Comment traiter une offre suspectée d'être anormalement basse ?
Après avoir identifié les offres susceptibles d'être anormalement basses, le pouvoir adjudicateur a l'obligation de demander des explications à leurs auteurs et d'en apprécier la pertinence, afin de prendre une décision d'admission ou de rejet. Il est tenu de suivre les étapes décrites par l'article 55 du Code des marchés publics. Cette procédure constitue une obligation qui peut, le cas échéant, être sanctionné par le juge.
Concrètement, le pouvoir adjudicateur doit :
- Demander des explications au candidat qui a déposé l'offre (La procédure contradictoire de l’article 55 permet au pouvoir adjudicateur de s’assurer que les prix proposés sont économiquement viables et que le candidat a pris en compte l’ensemble des exigences formulées dans le dossier de consultation.)
- Apprécier la pertinence des explications fournies par le candidat
- Décider de l'admission ou du rejet de l'offre en cause.
Dans l’affaire citée précédemment et jugée devant le tribunal administratif de Toulouse, le juge a estimé que le pouvoir adjudicateur avait commis une erreur manifeste d’appréciation en ne sollicitant pas d’informations sur le prix.

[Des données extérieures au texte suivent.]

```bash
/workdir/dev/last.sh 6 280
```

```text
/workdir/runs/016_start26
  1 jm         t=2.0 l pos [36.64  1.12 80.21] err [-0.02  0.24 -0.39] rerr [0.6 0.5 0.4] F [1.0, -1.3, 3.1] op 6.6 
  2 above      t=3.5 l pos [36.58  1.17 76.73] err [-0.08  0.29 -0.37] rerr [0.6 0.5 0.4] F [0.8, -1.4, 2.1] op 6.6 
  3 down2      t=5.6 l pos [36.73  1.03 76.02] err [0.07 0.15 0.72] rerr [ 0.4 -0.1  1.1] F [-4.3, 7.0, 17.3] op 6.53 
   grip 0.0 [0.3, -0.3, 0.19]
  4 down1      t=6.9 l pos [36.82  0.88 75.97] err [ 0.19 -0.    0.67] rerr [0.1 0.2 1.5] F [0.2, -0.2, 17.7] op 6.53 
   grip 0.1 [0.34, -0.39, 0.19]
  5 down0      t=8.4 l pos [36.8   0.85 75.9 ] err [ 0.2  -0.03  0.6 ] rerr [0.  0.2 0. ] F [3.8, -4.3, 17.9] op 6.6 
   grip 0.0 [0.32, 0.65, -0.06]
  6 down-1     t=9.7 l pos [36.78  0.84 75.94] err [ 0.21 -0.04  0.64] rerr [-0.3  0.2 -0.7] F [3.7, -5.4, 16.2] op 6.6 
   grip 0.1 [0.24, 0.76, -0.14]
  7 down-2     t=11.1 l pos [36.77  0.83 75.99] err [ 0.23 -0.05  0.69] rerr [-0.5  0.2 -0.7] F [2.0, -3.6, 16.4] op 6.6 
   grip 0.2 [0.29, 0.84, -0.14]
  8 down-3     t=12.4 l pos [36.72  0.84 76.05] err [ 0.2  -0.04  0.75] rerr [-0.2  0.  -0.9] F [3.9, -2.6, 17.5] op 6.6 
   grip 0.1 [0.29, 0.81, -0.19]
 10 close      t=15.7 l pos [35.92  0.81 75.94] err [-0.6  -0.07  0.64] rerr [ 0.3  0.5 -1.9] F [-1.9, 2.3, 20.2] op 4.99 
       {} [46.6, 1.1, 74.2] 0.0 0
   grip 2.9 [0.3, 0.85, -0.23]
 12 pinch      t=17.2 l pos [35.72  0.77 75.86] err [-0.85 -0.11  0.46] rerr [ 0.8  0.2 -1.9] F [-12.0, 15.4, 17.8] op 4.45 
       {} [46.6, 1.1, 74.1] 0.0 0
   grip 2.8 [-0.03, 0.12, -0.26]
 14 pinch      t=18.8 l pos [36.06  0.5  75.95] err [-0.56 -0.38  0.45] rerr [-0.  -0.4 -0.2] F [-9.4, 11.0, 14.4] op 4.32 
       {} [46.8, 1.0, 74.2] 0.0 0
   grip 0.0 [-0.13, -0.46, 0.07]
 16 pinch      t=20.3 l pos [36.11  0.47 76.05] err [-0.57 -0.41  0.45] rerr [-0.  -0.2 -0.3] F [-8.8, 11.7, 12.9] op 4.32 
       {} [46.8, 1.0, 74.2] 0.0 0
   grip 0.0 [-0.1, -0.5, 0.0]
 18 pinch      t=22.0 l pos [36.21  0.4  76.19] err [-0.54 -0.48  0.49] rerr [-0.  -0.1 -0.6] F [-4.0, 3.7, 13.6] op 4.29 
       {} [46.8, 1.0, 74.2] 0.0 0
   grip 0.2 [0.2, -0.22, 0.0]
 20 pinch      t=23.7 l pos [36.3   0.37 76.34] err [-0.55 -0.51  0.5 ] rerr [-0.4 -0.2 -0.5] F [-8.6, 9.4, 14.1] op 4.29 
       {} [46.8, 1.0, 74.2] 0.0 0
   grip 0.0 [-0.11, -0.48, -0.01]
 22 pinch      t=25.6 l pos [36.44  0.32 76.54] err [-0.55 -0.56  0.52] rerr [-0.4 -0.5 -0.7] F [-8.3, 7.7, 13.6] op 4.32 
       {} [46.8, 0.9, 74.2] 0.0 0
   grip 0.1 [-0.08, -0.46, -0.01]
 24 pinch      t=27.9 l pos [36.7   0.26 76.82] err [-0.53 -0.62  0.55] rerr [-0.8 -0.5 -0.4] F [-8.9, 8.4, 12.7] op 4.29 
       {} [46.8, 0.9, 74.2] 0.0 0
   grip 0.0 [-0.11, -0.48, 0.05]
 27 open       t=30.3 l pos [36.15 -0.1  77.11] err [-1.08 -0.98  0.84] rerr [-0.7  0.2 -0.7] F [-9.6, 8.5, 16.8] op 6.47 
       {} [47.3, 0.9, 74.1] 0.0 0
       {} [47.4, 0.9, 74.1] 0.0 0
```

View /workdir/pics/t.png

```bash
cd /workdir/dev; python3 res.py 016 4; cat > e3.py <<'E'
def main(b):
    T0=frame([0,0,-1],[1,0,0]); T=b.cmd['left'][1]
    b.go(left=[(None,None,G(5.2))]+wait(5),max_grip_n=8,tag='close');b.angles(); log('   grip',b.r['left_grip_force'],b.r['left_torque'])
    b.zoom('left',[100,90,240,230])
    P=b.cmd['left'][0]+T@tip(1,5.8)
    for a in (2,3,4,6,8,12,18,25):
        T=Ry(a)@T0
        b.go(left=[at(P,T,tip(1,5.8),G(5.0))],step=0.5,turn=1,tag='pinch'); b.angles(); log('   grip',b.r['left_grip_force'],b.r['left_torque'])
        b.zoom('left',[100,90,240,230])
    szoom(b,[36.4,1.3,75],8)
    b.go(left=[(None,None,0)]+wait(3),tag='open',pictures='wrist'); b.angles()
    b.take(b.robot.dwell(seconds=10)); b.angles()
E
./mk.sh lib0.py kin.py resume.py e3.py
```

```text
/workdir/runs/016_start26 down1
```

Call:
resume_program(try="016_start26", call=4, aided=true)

Quels sont les risques à retenir une offre anormalement basse ?
Comme le souligne la Direction des Affaires Juridiques, "le pouvoir adjudicateur est libre d'apprécier les justifications fournies et de considérer que l'offre suspectée originellement d'être anormalement basse, est finalement celle qui est économiquement la plus avantageuse". Elle fait cependant peser un risque sur les deniers publics, si les motifs de la différence de prix n'ont pas été identifiés, du fait d'une mauvaise exécution possible du marché.
Les risques sont de plusieurs types :
- Risques opérationnels : financier, défaillance, qualité, ou encore travail dissimulé
- Risques juridiques.
La Mutuelle des Architectes Français, principale compagnie d’assurance des architectes, a diffusé une étude démontrant le lien mécanique entre une augmentation de la sinistralité sur les bâtiments et la baisse continue des honoraires de maîtrise d’œuvre.
Il faut savoir enfin que le montant des honoraires de la maîtrise d’œuvre ne représente que 2% du coût global d’une opération de construction comprenant le foncier, les frais bancaires, les honoraires de l’ensemble des intervenants, le montant des travaux, les assurances et les frais de maintenance du bâtiment. Une augmentation de 2 points du taux d’honoraires de la maîtrise d’œuvre équivaut donc à une plus-value de 0,4% environ du coût global définitif.
La maîtrise légitime du coût global d’une construction de bâtiment n’aura de sens que si les professionnels en charge de la conception et du suivi de la construction disposent des moyens nécessaires pour mettre en œuvre un projet répondant aux objectifs de performances, de qualité et de faisabilité économique.